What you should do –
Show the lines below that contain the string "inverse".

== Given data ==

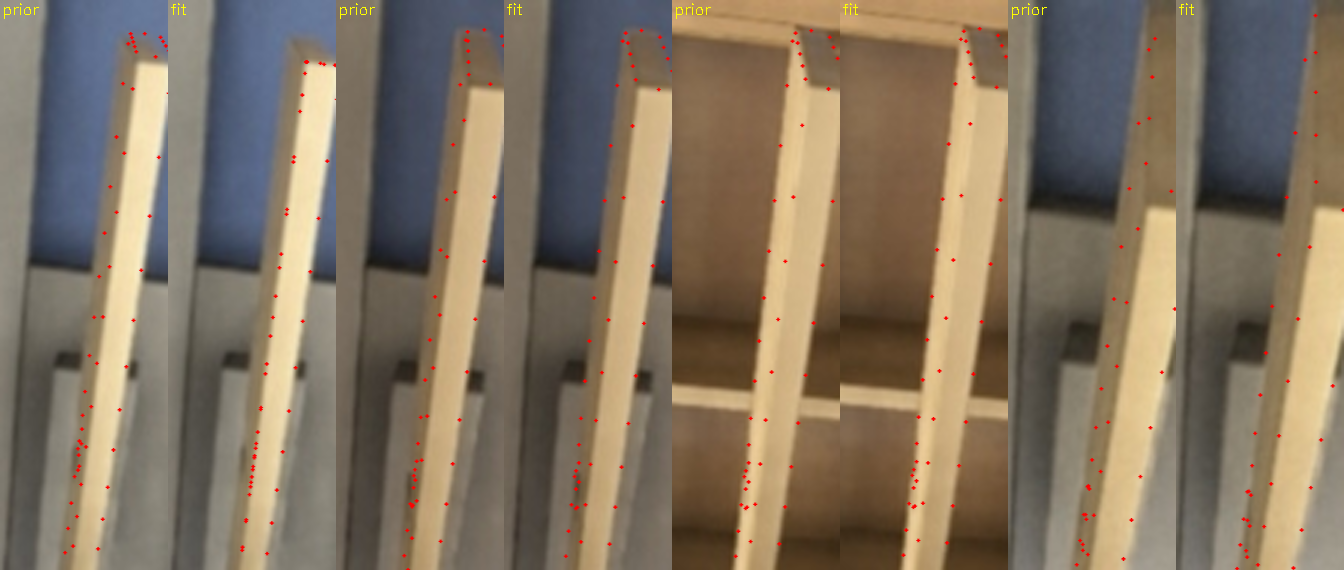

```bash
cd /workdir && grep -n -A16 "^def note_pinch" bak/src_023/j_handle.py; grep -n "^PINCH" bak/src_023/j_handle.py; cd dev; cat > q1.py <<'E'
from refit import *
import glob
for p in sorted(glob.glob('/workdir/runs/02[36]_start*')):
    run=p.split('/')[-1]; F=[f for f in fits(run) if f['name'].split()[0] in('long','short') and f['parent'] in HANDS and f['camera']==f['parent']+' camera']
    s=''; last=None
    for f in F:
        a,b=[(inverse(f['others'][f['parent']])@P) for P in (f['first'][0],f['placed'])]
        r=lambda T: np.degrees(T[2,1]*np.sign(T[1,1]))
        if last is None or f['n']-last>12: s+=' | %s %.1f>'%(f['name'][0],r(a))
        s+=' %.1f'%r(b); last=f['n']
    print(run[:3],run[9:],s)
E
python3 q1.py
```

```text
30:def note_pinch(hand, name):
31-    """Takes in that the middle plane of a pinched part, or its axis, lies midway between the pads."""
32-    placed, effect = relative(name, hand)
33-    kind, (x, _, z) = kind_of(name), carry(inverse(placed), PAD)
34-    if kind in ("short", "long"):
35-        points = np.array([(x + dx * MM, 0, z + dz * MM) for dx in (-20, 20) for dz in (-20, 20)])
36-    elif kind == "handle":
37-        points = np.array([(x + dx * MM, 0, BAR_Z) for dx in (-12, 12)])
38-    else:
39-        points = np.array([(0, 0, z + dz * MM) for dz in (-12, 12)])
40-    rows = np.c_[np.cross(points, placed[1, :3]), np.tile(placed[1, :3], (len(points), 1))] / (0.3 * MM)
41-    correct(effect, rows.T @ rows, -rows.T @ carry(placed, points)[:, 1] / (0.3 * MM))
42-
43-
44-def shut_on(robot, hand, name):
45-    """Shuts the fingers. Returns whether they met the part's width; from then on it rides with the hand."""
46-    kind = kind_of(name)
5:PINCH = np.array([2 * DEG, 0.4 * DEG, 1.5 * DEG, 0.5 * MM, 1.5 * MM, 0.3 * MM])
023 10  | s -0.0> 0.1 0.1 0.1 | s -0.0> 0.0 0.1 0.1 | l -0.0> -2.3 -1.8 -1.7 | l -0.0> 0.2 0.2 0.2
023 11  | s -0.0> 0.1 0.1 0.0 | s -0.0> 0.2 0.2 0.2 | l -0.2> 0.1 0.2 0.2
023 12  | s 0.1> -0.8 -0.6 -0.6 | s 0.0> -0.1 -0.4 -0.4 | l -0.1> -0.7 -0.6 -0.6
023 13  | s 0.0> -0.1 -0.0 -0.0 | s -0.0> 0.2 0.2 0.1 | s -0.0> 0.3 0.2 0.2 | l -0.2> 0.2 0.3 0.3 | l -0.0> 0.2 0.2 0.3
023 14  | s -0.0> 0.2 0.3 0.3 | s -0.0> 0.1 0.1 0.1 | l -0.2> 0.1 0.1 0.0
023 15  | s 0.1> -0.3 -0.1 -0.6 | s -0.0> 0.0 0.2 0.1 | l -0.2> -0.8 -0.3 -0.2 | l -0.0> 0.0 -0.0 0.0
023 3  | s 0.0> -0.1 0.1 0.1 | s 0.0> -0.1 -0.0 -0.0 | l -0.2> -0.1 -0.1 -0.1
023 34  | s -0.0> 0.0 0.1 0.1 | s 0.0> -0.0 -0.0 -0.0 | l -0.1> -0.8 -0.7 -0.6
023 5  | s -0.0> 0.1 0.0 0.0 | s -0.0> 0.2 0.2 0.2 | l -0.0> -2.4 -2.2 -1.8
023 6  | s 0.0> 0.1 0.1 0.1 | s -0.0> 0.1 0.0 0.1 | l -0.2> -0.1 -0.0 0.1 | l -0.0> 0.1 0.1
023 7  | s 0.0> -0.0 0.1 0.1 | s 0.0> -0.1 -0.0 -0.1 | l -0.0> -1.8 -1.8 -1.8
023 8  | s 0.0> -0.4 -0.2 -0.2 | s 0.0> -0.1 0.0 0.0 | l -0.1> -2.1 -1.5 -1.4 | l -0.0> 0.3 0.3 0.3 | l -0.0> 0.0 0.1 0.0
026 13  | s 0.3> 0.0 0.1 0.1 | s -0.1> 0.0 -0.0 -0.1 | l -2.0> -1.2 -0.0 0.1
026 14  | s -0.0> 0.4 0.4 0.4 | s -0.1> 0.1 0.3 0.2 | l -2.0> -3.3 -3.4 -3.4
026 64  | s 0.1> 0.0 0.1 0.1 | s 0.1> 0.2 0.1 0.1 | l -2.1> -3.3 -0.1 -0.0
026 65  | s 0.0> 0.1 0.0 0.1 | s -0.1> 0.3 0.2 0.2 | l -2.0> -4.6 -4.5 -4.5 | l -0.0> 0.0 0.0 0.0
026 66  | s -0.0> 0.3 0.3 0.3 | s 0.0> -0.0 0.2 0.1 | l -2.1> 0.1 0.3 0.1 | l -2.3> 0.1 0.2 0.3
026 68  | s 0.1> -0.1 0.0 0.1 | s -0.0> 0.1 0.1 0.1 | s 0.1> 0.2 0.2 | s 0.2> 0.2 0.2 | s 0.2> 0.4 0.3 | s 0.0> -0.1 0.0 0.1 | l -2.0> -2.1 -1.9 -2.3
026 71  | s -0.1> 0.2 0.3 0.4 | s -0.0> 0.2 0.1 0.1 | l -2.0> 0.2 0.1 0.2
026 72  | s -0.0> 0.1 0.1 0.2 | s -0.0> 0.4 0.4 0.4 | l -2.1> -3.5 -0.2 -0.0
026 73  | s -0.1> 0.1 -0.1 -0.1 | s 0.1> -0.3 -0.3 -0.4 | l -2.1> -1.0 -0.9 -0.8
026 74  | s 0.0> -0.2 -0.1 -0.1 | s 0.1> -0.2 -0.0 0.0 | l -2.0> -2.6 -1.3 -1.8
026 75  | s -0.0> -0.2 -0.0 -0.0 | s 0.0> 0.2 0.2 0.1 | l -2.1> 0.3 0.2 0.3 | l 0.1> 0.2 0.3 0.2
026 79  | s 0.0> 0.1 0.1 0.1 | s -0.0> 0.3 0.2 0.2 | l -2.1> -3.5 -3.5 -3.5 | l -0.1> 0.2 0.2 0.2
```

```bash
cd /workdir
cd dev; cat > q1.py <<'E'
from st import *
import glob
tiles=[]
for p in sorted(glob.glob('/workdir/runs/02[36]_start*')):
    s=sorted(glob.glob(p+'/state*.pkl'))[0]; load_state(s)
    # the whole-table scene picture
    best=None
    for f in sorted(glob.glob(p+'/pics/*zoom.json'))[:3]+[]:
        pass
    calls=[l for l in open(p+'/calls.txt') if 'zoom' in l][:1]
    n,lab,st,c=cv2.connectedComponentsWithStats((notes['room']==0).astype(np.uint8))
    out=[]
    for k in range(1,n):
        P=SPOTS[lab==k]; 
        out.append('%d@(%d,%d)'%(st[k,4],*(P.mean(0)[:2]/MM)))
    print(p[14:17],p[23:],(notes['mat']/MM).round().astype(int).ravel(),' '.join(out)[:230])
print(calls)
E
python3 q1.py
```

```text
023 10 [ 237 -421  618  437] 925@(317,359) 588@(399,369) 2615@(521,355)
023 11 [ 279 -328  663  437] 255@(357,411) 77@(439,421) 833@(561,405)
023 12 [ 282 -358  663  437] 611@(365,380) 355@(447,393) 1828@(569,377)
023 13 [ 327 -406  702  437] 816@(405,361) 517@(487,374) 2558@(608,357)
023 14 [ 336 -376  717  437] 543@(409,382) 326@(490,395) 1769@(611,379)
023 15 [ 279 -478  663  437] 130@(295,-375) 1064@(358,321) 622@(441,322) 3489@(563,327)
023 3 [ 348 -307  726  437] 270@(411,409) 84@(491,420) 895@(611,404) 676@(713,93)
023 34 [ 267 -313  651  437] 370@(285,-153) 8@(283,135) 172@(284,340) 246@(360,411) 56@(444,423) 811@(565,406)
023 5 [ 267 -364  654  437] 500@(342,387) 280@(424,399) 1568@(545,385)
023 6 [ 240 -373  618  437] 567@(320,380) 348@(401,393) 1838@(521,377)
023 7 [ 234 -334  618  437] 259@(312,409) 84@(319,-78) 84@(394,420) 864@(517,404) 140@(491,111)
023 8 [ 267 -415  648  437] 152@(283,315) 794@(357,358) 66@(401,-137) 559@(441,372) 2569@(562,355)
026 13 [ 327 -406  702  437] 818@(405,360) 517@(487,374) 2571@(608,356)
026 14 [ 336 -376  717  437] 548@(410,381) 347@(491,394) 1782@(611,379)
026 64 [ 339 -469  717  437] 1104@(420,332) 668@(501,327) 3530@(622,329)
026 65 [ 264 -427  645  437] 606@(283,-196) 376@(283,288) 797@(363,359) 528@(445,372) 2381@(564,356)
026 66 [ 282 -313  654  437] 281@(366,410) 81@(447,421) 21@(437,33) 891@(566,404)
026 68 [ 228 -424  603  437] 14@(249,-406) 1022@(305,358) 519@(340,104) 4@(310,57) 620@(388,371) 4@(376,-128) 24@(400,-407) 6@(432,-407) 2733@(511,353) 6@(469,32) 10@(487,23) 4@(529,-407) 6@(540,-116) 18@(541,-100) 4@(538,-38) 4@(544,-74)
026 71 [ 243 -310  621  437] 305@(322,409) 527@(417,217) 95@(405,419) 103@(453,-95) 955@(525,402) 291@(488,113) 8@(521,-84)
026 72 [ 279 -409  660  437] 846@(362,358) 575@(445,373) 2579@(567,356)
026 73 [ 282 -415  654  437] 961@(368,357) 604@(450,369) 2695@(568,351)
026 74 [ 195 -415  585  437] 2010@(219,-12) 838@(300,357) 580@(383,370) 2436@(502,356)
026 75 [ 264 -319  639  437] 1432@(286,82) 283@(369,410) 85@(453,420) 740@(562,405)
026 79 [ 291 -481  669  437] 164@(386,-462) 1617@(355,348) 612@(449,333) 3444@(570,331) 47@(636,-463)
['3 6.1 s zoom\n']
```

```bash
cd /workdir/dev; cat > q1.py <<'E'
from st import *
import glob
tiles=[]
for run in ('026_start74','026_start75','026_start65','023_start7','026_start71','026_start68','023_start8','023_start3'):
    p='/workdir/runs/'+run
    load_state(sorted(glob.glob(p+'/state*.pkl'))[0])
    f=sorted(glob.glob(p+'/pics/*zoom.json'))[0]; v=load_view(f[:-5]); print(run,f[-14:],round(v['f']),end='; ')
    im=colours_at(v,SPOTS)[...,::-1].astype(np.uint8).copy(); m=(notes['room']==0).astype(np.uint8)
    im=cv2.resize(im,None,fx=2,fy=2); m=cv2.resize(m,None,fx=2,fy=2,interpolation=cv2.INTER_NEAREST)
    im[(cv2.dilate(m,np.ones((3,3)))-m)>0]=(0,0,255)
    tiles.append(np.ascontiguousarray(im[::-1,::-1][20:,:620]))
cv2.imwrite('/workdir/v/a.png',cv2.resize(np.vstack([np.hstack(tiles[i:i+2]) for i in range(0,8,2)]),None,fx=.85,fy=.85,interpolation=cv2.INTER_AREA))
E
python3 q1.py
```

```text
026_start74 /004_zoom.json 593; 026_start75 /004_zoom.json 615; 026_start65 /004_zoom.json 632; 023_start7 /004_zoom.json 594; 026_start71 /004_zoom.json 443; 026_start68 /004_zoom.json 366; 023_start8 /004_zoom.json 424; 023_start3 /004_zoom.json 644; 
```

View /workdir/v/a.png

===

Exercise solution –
        a,b=[(inverse(f['others'][f['parent']])@P) for P in (f['first'][0],f['placed'])]
33-    kind, (x, _, z) = kind_of(name), carry(inverse(placed), PAD)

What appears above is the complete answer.